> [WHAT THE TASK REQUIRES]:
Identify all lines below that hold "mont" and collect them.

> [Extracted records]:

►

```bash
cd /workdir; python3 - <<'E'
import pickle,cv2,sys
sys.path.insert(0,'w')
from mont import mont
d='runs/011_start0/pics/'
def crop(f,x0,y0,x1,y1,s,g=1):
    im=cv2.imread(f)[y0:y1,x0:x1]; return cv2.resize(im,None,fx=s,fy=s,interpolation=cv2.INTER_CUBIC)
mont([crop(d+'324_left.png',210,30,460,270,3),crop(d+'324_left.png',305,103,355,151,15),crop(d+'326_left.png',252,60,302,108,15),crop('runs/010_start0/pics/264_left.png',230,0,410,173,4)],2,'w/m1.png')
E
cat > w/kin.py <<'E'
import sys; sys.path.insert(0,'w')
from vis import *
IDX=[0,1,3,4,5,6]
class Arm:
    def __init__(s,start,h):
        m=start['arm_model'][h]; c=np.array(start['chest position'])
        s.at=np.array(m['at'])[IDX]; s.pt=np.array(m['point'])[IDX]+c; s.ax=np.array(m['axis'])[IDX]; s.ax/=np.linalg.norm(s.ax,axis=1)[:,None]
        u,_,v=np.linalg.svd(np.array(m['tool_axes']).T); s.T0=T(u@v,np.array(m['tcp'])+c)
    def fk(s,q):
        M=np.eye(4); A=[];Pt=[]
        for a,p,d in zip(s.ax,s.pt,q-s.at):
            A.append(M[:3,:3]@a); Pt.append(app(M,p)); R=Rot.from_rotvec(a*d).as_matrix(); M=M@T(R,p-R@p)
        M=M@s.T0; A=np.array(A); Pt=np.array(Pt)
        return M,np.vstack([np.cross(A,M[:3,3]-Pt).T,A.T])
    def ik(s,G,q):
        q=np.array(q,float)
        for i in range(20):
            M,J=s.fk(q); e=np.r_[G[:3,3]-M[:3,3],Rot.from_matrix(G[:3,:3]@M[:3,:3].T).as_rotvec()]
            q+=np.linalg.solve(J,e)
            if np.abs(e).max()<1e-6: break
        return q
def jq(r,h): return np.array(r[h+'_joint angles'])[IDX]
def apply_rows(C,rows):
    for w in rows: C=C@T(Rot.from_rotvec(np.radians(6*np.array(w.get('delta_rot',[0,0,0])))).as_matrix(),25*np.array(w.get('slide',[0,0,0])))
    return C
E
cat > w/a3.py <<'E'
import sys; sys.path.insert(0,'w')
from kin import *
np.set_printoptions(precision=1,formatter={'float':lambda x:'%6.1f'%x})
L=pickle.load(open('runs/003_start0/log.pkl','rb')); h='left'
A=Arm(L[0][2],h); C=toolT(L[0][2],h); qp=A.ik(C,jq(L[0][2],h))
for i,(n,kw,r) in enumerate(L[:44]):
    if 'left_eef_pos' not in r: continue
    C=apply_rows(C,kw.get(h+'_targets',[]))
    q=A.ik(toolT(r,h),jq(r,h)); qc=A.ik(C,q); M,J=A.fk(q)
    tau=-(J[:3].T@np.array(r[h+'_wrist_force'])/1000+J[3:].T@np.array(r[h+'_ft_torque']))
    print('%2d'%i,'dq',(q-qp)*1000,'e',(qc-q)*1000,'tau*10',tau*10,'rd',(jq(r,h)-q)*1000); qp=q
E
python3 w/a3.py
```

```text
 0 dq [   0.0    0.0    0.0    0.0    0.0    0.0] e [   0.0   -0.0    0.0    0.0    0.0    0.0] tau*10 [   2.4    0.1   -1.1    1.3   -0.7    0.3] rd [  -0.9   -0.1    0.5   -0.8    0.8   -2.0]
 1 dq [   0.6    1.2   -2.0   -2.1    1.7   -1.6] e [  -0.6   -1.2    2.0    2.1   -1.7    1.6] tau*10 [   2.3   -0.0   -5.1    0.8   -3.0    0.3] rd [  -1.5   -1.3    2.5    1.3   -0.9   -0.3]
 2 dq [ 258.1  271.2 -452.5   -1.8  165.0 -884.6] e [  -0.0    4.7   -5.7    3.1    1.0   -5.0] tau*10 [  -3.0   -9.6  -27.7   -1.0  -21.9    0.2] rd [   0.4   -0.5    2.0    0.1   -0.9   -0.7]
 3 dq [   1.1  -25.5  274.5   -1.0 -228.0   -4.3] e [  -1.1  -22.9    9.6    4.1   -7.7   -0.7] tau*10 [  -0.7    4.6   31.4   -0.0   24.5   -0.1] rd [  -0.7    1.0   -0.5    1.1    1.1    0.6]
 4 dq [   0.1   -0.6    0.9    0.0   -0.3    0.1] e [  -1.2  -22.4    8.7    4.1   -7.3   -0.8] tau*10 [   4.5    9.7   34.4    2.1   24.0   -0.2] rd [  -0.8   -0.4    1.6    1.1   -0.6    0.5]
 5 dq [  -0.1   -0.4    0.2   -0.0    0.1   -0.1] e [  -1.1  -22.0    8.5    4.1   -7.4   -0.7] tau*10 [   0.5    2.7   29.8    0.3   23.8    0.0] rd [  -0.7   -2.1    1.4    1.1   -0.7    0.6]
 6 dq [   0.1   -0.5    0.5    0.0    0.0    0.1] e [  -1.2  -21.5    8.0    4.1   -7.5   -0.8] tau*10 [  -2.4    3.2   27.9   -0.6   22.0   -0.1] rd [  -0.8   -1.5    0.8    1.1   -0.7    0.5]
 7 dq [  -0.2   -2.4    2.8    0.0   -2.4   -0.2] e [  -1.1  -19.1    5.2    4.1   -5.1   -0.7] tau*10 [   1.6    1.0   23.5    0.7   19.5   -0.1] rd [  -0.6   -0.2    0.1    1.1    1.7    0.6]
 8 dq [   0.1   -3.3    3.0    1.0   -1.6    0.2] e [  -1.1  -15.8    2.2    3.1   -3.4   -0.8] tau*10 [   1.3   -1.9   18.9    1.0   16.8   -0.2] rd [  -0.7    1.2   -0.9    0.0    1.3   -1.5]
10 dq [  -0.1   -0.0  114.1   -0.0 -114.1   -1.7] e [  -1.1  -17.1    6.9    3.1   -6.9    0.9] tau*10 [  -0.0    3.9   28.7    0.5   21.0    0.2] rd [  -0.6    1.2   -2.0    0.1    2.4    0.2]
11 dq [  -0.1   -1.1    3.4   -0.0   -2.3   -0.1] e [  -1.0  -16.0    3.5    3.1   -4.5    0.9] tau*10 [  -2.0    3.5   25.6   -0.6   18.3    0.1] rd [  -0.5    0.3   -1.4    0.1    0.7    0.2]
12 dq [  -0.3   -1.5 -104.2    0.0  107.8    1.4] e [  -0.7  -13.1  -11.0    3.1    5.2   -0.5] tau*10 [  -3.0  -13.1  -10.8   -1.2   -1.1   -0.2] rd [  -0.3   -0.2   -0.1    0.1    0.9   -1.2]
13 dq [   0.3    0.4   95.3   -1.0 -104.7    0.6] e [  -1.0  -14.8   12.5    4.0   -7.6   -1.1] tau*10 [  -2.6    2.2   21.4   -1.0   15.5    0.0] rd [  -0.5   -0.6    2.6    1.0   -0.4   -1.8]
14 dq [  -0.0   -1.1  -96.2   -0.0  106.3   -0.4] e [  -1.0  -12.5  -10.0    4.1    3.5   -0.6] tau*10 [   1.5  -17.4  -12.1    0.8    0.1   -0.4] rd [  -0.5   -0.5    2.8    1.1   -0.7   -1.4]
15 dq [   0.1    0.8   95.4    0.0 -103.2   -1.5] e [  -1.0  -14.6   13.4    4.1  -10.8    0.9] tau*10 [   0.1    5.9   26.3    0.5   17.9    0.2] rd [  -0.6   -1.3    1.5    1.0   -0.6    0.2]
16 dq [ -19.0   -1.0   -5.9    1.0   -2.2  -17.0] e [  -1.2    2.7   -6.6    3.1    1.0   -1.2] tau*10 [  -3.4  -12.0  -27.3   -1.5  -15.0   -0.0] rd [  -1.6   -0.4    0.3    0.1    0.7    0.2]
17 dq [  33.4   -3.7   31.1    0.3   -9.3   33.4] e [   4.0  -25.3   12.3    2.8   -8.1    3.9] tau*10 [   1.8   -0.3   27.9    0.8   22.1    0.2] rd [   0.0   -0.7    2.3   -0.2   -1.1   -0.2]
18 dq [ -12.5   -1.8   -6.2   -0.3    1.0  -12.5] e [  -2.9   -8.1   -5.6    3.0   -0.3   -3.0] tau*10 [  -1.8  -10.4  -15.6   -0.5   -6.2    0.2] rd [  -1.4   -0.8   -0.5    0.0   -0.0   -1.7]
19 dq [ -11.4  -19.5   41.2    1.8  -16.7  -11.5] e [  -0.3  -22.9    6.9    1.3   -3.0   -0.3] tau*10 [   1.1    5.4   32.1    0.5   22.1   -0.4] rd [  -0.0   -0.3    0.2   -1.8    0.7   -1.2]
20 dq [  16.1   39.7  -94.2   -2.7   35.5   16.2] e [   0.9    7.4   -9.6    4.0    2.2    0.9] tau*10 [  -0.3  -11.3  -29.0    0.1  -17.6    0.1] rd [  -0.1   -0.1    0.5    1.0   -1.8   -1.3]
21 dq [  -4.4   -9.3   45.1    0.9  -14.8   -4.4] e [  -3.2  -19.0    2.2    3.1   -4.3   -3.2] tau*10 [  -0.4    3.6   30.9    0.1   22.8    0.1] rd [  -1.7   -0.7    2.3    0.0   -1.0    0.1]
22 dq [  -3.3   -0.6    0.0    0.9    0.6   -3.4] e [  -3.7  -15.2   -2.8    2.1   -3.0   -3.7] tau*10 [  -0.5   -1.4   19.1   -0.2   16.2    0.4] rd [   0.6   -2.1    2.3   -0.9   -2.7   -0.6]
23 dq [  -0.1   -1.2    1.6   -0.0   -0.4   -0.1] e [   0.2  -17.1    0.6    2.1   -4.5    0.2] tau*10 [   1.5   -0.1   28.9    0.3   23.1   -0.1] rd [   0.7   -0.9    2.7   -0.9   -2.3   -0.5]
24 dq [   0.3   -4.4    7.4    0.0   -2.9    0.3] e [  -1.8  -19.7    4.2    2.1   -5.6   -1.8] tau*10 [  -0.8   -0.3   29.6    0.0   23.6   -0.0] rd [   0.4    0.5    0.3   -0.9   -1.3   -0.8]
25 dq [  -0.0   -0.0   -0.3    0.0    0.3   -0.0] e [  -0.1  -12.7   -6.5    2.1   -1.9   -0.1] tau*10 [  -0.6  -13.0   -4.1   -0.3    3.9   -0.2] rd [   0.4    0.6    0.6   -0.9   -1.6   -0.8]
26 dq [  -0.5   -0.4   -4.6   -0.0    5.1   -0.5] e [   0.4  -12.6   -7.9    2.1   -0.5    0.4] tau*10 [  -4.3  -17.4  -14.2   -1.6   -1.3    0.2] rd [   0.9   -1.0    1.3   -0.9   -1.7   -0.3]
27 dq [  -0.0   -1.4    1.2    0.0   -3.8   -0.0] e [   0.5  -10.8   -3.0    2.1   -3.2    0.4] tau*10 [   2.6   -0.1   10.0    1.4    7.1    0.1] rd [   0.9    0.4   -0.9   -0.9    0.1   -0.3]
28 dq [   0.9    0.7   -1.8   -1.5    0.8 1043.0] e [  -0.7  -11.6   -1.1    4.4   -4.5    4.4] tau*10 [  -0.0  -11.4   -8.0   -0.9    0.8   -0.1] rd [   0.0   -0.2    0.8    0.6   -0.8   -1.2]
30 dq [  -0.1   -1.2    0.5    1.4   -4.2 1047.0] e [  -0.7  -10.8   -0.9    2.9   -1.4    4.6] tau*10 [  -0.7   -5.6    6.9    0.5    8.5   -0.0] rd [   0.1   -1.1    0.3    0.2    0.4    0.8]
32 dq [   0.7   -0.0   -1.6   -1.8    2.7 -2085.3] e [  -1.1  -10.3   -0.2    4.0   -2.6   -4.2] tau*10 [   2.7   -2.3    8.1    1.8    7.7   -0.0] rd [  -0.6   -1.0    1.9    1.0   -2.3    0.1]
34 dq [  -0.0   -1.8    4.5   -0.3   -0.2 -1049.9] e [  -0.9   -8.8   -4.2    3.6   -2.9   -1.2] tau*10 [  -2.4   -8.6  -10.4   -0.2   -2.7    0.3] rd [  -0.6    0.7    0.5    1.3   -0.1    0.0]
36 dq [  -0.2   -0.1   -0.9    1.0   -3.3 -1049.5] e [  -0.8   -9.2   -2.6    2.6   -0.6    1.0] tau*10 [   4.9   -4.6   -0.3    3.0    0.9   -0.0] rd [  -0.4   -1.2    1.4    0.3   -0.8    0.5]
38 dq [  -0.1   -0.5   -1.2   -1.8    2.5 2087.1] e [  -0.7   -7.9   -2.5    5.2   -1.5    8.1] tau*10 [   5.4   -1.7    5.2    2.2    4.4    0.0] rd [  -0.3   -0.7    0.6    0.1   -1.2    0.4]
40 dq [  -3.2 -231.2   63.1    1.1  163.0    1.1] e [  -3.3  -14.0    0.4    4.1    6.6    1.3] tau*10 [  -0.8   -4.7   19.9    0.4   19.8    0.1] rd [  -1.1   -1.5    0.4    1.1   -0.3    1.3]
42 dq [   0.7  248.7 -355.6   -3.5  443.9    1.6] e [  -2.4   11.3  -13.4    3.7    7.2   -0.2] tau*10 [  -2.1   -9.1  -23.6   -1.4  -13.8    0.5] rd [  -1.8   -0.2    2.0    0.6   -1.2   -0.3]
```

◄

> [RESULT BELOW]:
from mont import mont
mont([crop(d+'324_left.png',210,30,460,270,3),crop(d+'324_left.png',305,103,355,151,15),crop(d+'326_left.png',252,60,302,108,15),crop('runs/010_start0/pics/264_left.png',230,0,410,173,4)],2,'w/m1.png')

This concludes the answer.